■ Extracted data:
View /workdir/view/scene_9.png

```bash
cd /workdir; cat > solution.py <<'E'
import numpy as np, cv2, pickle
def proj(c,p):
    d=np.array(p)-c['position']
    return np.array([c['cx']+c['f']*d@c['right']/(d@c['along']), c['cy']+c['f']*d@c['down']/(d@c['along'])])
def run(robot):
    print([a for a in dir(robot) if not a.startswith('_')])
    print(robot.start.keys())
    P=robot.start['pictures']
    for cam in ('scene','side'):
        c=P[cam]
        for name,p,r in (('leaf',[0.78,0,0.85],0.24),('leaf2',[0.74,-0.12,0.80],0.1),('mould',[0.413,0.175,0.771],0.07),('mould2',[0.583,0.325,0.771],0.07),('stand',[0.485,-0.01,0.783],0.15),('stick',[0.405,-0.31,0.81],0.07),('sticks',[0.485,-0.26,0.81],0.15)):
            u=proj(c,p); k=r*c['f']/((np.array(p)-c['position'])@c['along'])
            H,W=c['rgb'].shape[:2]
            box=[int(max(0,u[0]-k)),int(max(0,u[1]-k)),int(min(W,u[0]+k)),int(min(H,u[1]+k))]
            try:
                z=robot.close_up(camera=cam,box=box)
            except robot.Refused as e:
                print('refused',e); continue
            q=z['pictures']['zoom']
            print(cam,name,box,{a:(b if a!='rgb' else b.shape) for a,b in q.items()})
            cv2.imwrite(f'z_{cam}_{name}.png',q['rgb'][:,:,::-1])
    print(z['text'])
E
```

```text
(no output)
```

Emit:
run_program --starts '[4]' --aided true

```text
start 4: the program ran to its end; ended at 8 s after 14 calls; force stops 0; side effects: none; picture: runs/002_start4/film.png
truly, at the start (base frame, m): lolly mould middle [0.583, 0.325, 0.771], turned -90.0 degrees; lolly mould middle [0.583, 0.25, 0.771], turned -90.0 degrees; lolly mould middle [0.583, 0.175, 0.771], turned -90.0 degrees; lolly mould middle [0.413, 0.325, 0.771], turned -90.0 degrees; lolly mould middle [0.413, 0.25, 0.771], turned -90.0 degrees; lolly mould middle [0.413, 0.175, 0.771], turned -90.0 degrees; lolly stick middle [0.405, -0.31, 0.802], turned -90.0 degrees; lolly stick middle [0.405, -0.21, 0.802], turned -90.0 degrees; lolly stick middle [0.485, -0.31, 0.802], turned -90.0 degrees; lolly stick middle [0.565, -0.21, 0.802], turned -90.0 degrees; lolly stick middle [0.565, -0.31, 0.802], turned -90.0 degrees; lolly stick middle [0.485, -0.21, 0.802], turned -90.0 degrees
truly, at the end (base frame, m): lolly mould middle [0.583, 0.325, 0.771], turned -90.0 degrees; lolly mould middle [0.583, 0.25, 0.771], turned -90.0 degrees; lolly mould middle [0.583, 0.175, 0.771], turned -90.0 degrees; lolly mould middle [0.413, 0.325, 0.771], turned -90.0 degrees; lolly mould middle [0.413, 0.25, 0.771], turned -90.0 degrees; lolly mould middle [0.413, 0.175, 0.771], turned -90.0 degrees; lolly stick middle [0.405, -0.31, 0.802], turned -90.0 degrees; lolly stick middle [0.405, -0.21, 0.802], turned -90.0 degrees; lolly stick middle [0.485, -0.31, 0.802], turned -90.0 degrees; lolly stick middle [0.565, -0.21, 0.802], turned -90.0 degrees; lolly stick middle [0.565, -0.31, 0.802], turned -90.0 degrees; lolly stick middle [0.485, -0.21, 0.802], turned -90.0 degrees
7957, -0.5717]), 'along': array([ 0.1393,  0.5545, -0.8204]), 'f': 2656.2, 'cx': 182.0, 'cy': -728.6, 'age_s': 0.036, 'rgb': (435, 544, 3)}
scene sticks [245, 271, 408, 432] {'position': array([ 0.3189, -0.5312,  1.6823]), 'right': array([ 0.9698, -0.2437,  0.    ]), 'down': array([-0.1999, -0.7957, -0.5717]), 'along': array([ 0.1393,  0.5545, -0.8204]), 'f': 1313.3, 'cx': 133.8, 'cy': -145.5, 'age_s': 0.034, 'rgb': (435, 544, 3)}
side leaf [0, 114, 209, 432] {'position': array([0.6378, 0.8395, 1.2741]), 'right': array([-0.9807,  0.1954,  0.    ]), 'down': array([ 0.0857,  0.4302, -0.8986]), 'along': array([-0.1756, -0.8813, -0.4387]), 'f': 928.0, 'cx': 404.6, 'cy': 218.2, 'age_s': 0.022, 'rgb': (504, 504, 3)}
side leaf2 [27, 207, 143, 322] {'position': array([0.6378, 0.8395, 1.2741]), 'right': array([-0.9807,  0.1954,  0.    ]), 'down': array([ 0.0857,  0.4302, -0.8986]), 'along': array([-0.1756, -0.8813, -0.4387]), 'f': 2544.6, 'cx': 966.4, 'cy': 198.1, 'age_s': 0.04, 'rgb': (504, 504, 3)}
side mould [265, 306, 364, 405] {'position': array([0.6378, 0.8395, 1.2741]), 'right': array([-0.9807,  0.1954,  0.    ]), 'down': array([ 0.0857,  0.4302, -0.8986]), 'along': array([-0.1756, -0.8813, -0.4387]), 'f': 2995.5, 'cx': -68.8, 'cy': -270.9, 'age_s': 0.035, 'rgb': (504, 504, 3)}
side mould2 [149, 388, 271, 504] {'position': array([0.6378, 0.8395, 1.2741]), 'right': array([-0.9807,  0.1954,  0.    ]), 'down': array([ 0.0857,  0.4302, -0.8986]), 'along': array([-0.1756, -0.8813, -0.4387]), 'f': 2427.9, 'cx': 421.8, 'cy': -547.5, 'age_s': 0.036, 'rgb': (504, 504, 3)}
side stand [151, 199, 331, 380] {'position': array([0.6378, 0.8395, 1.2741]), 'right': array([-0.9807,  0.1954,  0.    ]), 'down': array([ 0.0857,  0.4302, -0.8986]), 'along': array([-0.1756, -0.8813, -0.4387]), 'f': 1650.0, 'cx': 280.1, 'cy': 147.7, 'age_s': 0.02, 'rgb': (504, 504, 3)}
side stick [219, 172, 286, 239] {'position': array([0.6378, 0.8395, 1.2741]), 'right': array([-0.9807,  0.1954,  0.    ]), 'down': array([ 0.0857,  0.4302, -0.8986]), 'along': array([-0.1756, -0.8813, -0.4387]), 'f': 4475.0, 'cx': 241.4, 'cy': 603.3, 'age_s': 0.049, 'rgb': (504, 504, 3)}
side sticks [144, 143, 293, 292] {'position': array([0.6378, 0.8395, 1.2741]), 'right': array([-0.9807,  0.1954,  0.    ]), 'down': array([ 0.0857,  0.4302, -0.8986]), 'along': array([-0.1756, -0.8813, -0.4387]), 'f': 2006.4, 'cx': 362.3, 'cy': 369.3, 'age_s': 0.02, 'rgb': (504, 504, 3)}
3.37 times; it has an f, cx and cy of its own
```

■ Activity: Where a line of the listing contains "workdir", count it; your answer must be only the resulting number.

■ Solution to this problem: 2